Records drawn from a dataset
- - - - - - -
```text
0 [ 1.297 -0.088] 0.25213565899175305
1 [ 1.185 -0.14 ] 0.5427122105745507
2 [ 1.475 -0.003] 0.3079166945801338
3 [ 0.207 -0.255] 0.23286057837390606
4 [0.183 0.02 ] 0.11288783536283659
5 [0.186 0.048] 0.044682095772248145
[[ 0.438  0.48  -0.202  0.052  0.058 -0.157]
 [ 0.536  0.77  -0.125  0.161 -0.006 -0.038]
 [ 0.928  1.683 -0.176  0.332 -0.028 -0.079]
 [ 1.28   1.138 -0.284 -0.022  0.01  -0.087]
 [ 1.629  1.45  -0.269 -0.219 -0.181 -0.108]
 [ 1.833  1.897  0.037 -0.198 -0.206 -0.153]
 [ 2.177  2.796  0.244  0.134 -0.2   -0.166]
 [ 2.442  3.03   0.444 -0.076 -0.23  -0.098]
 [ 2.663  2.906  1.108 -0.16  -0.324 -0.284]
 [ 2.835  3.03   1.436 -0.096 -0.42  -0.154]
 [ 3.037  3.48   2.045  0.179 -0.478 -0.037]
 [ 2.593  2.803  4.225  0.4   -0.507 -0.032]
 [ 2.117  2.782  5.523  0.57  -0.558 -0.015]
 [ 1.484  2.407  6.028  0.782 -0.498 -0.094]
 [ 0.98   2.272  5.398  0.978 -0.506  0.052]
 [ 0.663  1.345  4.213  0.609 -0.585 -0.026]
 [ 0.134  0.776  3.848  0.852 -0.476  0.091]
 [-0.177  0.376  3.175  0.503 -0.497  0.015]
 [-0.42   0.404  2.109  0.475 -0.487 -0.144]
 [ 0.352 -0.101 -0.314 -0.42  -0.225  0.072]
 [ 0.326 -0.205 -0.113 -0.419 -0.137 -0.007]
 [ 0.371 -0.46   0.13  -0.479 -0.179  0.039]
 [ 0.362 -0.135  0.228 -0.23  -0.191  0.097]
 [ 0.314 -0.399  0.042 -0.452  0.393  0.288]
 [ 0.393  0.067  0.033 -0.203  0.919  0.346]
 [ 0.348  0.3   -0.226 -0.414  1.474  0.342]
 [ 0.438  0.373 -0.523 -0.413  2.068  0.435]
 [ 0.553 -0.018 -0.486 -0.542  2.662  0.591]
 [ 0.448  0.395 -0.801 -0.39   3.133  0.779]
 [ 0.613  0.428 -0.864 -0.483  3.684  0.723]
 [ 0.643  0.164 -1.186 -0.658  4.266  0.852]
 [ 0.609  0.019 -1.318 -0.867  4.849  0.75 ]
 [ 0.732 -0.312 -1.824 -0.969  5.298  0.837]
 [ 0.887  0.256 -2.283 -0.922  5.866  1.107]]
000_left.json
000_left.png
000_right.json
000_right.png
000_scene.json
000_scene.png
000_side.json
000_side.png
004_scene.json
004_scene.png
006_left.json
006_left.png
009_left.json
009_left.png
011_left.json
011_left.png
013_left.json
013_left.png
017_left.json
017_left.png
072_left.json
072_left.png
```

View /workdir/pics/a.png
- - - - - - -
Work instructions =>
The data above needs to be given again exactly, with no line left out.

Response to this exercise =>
```text
0 [ 1.297 -0.088] 0.25213565899175305
1 [ 1.185 -0.14 ] 0.5427122105745507
2 [ 1.475 -0.003] 0.3079166945801338
3 [ 0.207 -0.255] 0.23286057837390606
4 [0.183 0.02 ] 0.11288783536283659
5 [0.186 0.048] 0.044682095772248145
[[ 0.438  0.48  -0.202  0.052  0.058 -0.157]
 [ 0.536  0.77  -0.125  0.161 -0.006 -0.038]
 [ 0.928  1.683 -0.176  0.332 -0.028 -0.079]
 [ 1.28   1.138 -0.284 -0.022  0.01  -0.087]
 [ 1.629  1.45  -0.269 -0.219 -0.181 -0.108]
 [ 1.833  1.897  0.037 -0.198 -0.206 -0.153]
 [ 2.177  2.796  0.244  0.134 -0.2   -0.166]
 [ 2.442  3.03   0.444 -0.076 -0.23  -0.098]
 [ 2.663  2.906  1.108 -0.16  -0.324 -0.284]
 [ 2.835  3.03   1.436 -0.096 -0.42  -0.154]
 [ 3.037  3.48   2.045  0.179 -0.478 -0.037]
 [ 2.593  2.803  4.225  0.4   -0.507 -0.032]
 [ 2.117  2.782  5.523  0.57  -0.558 -0.015]
 [ 1.484  2.407  6.028  0.782 -0.498 -0.094]
 [ 0.98   2.272  5.398  0.978 -0.506  0.052]
 [ 0.663  1.345  4.213  0.609 -0.585 -0.026]
 [ 0.134  0.776  3.848  0.852 -0.476  0.091]
 [-0.177  0.376  3.175  0.503 -0.497  0.015]
 [-0.42   0.404  2.109  0.475 -0.487 -0.144]
 [ 0.352 -0.101 -0.314 -0.42  -0.225  0.072]
 [ 0.326 -0.205 -0.113 -0.419 -0.137 -0.007]
 [ 0.371 -0.46   0.13  -0.479 -0.179  0.039]
 [ 0.362 -0.135  0.228 -0.23  -0.191  0.097]
 [ 0.314 -0.399  0.042 -0.452  0.393  0.288]
 [ 0.393  0.067  0.033 -0.203  0.919  0.346]
 [ 0.348  0.3   -0.226 -0.414  1.474  0.342]
 [ 0.438  0.373 -0.523 -0.413  2.068  0.435]
 [ 0.553 -0.018 -0.486 -0.542  2.662  0.591]
 [ 0.448  0.395 -0.801 -0.39   3.133  0.779]
 [ 0.613  0.428 -0.864 -0.483  3.684  0.723]
 [ 0.643  0.164 -1.186 -0.658  4.266  0.852]
 [ 0.609  0.019 -1.318 -0.867  4.849  0.75 ]
 [ 0.732 -0.312 -1.824 -0.969  5.298  0.837]
 [ 0.887  0.256 -2.283 -0.922  5.866  1.107]]
000_left.json
000_left.png
000_right.json
000_right.png
000_scene.json
000_scene.png
000_side.json
000_side.png
004_scene.json
004_scene.png
006_left.json
006_left.png
009_left.json
009_left.png
011_left.json
011_left.png
013_left.json
013_left.png
017_left.json
017_left.png
072_left.json
072_left.png
```

View /workdir/pics/a.png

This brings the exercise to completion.